The trade imbroglio looms large in any assessment of the outlook for the Chinese economy, and markets have been relieved by optimistic noises emanating from mainly the U.S. side.
It is probably safer to be cautious as in the past few months there have been several occasions when a resolution seemed to be imminent, but these hopes have been consistently dashed.
While following the Twitter feed of U.S. President Donald Trump may benefit traders who thrive on volatility, it may be more illuminating to look at the data for China’s imports of commodities.
Seaborne imports of iron ore were 81.8 million tonnes in February, according to vessel-tracking and port data compiled by Refinitiv.
This may look like a large drop from January’s 92.5 million, but it’s worth factoring in that February is three days shorter than January and the whole of the Lunar New Year holidays fell within the month.
A better comparison is to take the total for the first two months of 2019 and compare it to the same period last year.
This shows China’s imports of the steel-making ingredient were 174.3 million tonnes in the first two months of this year, compared with 173.9 million in the same period in 2018.
This suggests fairly steady demand, and fits with a picture of a Chinese economy that has lost some momentum but isn’t yet at risk of a serious slowdown.

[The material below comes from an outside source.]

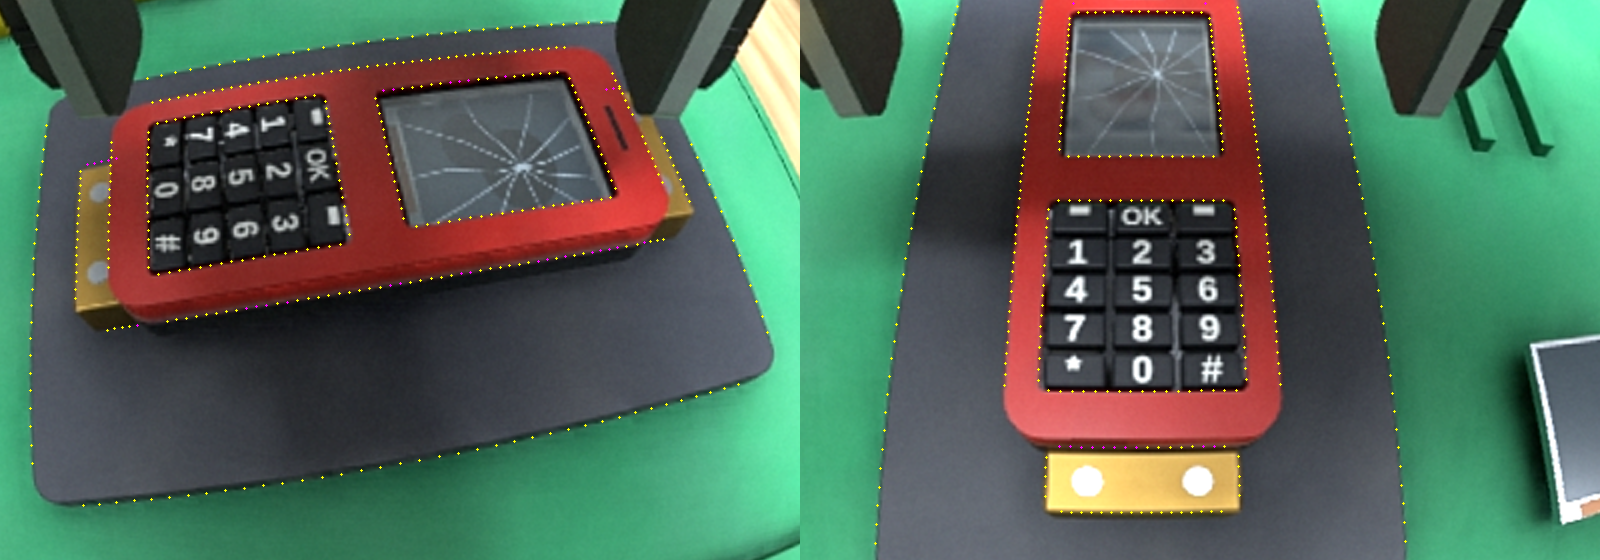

Coal imports tell a similar story, with seaborne arrivals of 41.1 million tonnes in January-February, down from 42.2 million for the same period a year ago.
Seaborne crude oil imports rose dramatically to 9.06 million barrels per day in the first two months of 2019 from 7.72 million bpd for the same period last year, according to Refinitiv data.
Part of this increased demand is a reflection of the start-up of new refineries and of increased exports of refined fuel, but even so the numbers are hardly suggestive of an economy coming off the rails.
China’s unwrought copper imports were 479,000 tonnes in January, with February data due to be released later this week. However, January’s imports were up 8.9 percent from the same month in 2018 and were the highest since September.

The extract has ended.